Over and over again, in the constellations we witnessed, the client and some aspect of their family system would run into a massive “no” to being alive and moving forward. It was challenging, let me tell you! Participants would come forward with their specific and heart-felt request for healing and growth, we’d get to work, and then this “no” would arise that would block our efforts and tempt us all back into despair about the possibility of feeling well in life.
Each time, we did find a way forward, and this is where our theme emerged. It turned out that what these families had in common was a terrible loss or violation that left the descendants feeling guilty for having it better or easier. But not just any loss or violation, but one which, if it had not happened, would have meant the client would almost certainly never have been born. Which meant that, for that person to be alive, that terrible event had to happen.
Many of us are here due to these kinds of events. No, scratch that: ALL of us are here due to these kinds of events. If World War II had not happened…if slavery had not happened…if the Spanish flu had never happened…if Stalinism had never happened…if the genocide of Native Americans had never happened, we wouldn’t be here.
Sometimes the events are more specific and feel more personal. The person who was born only because their older sibling died and their parents wanted a replacement. The person whose father divorced his first wife, and married their mother, which means that for them to be alive, their older half-siblings had to lose their father. The person with the parents for some reason needed a “good child” and a “bad child,” and so their sibling got the role of bad child that has plagued them their whole lives. Our good luck, in these instances, depends upon the very bad luck of someone else.
I think all of us wish that these things had not happened, but changing that they did, indeed, happen, is not in our power. We can only live in the unfolding of those events, which is our present.
So, to be grateful for being alive – which is a very good thing to do – feels like it means that we need to be grateful for these things having happened. This is untenable – untenable that they happened and untenable that we should be grateful. So, some life force stops in us, in honor of – out of love for – these ones who suffered so much.
The trick of gratitude for our lives, then, is de-coupling it from the impression of gratitude for the horrible things that happened. Bert Hellinger has some beautiful ritual sentences that help with this. Imagine you are looking at those who suffered, and say “I honor the dignity of your fate. I will always hold a place in my heart for what you suffered. It could have been me, but it was not. I leave it with you. Please bless me as I say yes to the good fortune I have received, in honor of you.
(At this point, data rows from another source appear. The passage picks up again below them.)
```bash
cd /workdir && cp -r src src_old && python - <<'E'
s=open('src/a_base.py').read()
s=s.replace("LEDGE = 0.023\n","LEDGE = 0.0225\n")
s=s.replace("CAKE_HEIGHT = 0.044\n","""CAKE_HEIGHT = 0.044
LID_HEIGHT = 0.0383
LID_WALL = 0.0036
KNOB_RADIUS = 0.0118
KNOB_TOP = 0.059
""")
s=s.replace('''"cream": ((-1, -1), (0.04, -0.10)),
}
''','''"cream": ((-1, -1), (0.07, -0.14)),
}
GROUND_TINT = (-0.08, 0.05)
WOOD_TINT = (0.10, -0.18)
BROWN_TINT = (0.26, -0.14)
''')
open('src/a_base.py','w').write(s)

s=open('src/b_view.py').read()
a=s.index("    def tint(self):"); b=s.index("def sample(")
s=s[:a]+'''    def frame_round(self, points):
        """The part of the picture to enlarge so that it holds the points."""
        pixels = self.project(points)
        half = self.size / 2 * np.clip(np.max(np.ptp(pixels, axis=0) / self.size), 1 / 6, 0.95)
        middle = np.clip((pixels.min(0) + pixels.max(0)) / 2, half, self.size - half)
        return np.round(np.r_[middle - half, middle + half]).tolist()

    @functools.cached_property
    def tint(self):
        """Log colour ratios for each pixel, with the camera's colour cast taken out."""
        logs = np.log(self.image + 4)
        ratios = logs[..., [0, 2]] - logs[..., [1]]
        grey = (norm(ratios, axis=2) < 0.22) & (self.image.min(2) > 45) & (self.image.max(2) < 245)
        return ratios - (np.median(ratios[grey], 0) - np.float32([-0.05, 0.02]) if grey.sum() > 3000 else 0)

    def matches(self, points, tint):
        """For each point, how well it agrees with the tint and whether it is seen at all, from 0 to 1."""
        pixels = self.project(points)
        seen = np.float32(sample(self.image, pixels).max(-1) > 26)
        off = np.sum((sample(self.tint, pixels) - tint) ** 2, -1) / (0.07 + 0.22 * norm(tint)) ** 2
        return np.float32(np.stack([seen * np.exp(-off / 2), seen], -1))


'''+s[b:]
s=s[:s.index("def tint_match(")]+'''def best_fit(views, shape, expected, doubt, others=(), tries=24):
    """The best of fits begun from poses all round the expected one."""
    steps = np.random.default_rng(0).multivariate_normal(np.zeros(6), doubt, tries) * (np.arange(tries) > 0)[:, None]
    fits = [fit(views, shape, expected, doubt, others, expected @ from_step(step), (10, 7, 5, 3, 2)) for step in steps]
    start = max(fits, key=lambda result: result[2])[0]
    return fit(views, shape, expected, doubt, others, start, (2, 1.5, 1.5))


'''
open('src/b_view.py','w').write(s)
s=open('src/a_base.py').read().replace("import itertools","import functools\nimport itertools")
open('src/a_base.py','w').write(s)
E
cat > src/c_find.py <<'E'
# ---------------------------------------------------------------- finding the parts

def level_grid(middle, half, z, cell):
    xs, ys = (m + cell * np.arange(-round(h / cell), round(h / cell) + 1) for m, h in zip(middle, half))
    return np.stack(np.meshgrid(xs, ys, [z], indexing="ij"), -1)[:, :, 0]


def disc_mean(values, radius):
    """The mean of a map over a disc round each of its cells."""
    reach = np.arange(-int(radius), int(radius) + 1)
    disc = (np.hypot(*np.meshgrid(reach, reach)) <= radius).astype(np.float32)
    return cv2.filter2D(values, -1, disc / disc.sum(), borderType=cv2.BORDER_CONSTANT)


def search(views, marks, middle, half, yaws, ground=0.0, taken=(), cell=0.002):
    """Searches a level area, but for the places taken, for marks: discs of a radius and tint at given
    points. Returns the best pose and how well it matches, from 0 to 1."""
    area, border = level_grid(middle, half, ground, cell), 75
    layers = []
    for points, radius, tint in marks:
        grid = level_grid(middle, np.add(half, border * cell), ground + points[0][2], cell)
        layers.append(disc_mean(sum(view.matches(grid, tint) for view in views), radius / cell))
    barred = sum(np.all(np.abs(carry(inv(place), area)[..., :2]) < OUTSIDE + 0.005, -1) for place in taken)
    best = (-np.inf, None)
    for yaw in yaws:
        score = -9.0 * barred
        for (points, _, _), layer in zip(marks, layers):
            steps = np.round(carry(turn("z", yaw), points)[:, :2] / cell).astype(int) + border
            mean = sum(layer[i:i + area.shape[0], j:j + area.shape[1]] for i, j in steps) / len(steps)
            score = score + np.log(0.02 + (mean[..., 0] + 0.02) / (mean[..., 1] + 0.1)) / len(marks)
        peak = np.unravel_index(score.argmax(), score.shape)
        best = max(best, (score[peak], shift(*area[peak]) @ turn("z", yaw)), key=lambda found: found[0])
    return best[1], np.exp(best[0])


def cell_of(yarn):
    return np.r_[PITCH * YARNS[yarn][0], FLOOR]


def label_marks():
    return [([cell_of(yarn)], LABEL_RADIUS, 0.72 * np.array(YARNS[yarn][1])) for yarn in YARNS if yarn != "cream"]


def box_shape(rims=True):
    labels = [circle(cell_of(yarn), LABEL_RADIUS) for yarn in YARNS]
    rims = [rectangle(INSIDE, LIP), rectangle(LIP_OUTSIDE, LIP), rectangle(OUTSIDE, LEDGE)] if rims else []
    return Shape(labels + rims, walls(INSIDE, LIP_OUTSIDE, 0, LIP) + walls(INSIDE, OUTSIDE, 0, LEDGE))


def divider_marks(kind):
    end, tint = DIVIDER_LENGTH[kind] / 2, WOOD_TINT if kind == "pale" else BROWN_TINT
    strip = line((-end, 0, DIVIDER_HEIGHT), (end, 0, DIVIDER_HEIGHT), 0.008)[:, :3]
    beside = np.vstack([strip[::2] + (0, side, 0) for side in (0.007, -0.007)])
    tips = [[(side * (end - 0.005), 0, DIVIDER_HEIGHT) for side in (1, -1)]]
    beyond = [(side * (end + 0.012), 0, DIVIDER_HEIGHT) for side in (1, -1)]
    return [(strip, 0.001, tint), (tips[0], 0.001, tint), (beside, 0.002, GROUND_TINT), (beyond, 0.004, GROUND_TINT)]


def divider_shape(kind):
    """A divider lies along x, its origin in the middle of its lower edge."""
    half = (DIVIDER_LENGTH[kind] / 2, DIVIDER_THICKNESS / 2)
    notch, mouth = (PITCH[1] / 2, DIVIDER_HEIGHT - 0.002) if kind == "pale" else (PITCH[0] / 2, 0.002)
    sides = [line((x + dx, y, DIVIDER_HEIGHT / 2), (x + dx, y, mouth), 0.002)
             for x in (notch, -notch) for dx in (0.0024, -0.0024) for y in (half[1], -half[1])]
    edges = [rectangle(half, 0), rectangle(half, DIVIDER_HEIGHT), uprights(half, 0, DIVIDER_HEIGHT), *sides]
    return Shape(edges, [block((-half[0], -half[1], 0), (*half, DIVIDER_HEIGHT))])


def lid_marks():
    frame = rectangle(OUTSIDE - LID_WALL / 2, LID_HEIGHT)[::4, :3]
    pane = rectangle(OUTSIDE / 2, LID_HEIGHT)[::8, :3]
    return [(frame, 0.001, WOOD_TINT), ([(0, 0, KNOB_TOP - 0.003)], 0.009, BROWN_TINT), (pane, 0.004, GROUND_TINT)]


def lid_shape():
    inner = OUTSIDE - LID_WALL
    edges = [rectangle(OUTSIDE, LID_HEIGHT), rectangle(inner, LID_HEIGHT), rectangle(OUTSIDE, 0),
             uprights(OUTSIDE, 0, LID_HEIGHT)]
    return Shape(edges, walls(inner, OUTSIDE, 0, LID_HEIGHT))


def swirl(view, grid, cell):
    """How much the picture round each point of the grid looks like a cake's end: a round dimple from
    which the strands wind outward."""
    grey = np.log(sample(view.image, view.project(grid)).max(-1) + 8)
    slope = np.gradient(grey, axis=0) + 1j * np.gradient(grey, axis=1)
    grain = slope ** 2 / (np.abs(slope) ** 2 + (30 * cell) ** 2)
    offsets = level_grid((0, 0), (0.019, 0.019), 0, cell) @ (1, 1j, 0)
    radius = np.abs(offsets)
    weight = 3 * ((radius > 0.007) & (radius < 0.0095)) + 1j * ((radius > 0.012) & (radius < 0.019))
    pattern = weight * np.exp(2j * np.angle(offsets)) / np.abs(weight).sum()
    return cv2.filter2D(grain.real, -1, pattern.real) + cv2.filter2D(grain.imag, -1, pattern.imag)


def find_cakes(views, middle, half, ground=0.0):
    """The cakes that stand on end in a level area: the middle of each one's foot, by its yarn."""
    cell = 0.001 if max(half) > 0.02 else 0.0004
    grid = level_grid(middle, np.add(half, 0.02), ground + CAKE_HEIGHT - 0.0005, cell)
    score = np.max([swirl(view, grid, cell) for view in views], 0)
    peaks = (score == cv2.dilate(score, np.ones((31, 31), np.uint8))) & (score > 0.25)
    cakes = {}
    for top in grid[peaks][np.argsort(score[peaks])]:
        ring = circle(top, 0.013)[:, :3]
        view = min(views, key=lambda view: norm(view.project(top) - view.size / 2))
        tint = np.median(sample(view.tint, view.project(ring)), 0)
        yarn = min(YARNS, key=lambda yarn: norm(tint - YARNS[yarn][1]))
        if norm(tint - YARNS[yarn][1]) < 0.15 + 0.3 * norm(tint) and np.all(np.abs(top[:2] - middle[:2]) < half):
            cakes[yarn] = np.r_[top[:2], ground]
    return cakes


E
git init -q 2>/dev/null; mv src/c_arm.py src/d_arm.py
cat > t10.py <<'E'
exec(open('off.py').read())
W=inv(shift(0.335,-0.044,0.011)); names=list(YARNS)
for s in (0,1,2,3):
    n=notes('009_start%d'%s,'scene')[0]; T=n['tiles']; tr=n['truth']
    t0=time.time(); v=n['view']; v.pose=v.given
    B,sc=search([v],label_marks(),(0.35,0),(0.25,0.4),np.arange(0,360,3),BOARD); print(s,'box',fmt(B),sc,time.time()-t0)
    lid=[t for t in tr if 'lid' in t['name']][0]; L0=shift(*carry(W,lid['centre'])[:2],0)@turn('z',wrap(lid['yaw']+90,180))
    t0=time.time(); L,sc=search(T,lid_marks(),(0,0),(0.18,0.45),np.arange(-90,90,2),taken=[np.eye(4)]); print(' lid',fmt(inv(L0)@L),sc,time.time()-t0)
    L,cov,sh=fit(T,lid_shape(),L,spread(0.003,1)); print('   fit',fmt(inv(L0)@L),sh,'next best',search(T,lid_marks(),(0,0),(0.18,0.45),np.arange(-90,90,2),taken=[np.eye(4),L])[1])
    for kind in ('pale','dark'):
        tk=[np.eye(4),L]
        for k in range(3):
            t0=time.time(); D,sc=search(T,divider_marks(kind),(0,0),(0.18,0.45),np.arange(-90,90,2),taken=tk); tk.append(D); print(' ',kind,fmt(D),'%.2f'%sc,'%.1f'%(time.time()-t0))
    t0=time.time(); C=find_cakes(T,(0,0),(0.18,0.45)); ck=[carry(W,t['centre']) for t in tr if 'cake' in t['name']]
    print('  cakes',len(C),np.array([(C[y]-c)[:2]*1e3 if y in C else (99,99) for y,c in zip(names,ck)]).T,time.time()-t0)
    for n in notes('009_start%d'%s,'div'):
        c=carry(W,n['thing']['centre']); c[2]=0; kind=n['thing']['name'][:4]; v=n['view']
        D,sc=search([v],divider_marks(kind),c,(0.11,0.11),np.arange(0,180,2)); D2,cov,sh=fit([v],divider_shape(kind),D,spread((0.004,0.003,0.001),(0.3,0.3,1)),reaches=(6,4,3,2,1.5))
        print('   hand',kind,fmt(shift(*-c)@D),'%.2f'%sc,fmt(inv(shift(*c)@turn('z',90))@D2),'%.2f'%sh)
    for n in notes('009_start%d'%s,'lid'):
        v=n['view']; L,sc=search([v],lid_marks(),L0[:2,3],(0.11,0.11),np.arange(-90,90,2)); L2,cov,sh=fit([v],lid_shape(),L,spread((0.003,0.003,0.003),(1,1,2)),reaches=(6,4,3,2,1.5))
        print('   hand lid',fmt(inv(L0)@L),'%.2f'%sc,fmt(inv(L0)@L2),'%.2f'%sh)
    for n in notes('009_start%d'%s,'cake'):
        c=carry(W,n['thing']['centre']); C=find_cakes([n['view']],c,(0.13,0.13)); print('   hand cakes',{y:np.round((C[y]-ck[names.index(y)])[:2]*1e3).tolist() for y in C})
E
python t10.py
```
I commit to living my life fully.”
If you just did that now, I hope you felt some small but meaningful relief. If you did not, please remember that these situations are complex and often need more movements of awareness, honoring and including before such a simple ritual statement can be fully taken in. But it is a truth of life. We can imagine the ancestors who had it so hard, wishing desperately that their children and grandchildren might have it easier than they did.
Do you ever notice yourself holding yourself back because you feel like you don’t have the right to your life? Do you notice any members of your family or of your larger culture who have it harder than you, and whom you are trying to honor, remember and perhaps even atone for by not living fully? What brave movement forward might be inviting you to honor them in a new way?
Please share on my blog below, so the conversation can continue…
this is such good medicine for me, Leslie! “it could have been me but it was not” is so profoundly resonant for my system. thank you.
Wow, thank you for pulling out that specific quotation. When you isolate it like that, it does have a strong resonance, doesn’t it? I wasn’t even fully aware of it when I wrote it. Thank you for placing my attention more fully on it – I think it could work as a good healing sentence in so many instances. And delighted it had good effect for you!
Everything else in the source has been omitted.